I am almost ashamed to admit that I liked this book. If there’s anything that a good non-realist writer ought to stand for, it’s the goddamned fact that there are way too many stories about writers (in this case, a sportswriter) who are on the early side of middle age and who haven’t really managed to figure out what, if anything, matters to them. But I can’t do that. I just can’t. I have to cede this ground to the enemy, because this book is awesome.
The secret is in the voice. You’d expect this book to be cynical and pain-filled. But it’s not. It’s dominated by this tone of slow startlement that captivated me from the very first page, which begins:
My name is Frank Bascombe. I am a sportswriter.
For the past fourteen years I have lived here at 19 Hoving Road, Haddam, New Jersey, in a large Tudor house bought when a book of short stories I wrote sold to a movie producer for a lot of money, and seemed to set my wife and me and our three children—two of whom were not even born yet—up for a good life.
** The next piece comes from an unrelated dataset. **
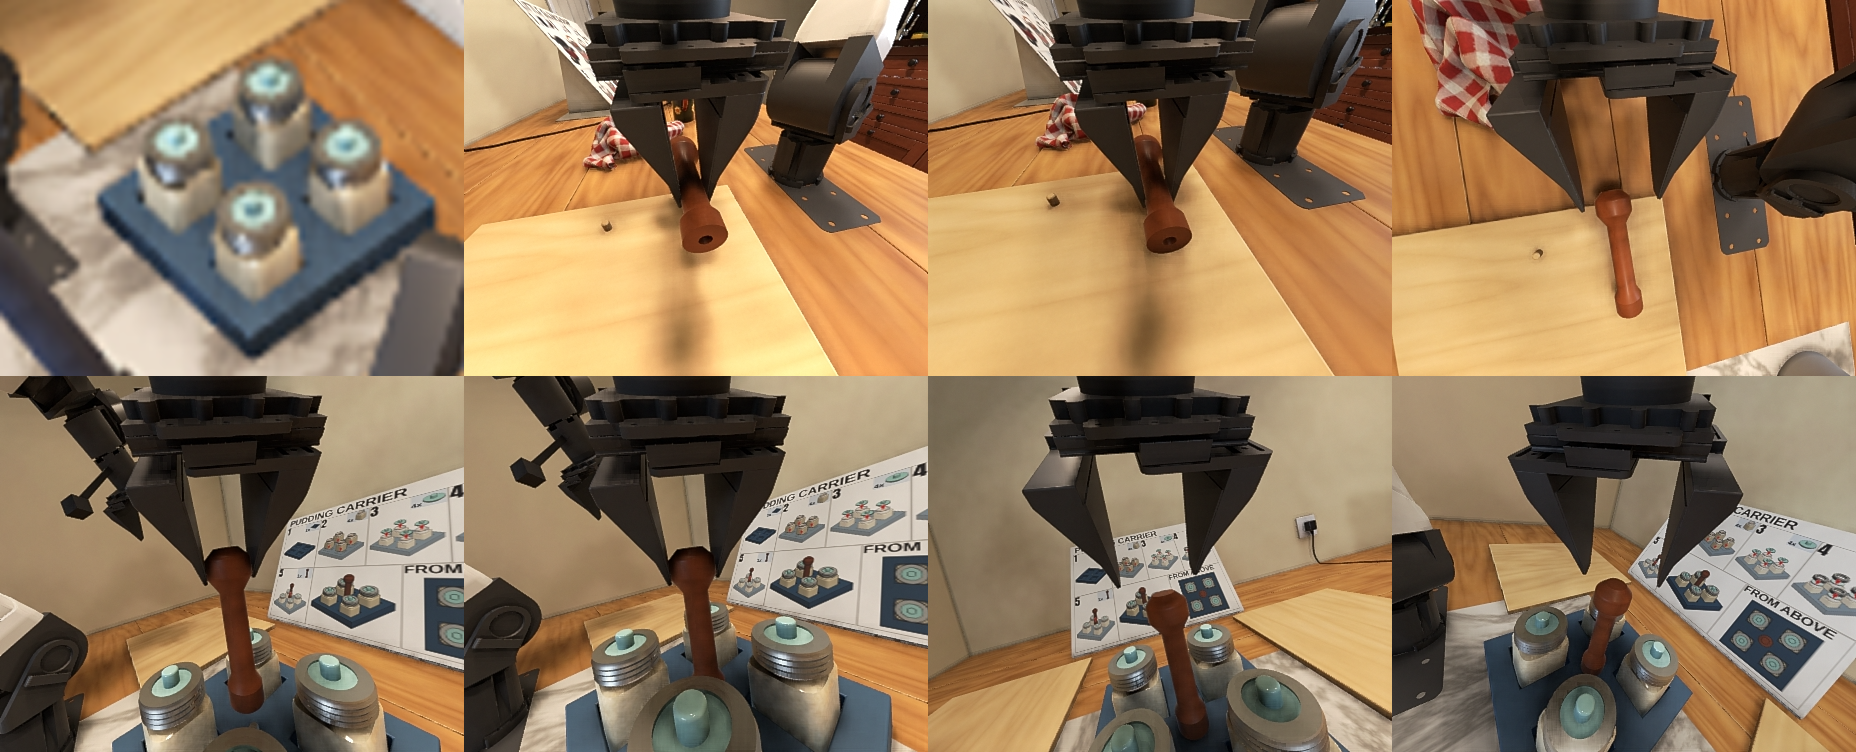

Just exactly what that good life was—the one I expected—I cannot tell you now exactly, though I wouldn’t say it has not come to pass, only that much has come in between. I am no longer married to X, for instance. The child we had when everything was starting has died, though there are two others, as I mentioned, who are alive and wonderful children.
Now how could anyone not be willing to give that a chance? The book is nothing more or less than what is promised by these paragraphs. It is one weekend in the life of Frank Bascombe. He goes on a trip with his girlfriend, comes back, meets her family, talks to his wife, talks to his children, talks to some friends, and then it’s over. Oh, some other stuff happens too, but it’s fundamentally a pretty slow, dreamy affair. And one that is very easy to read. Nothing gets between you and this novel. It has transparent prose; not the kind of transparent prose that is so dull that you don’t notice it, but the kind that is so captivating that you forget you’re reading a book.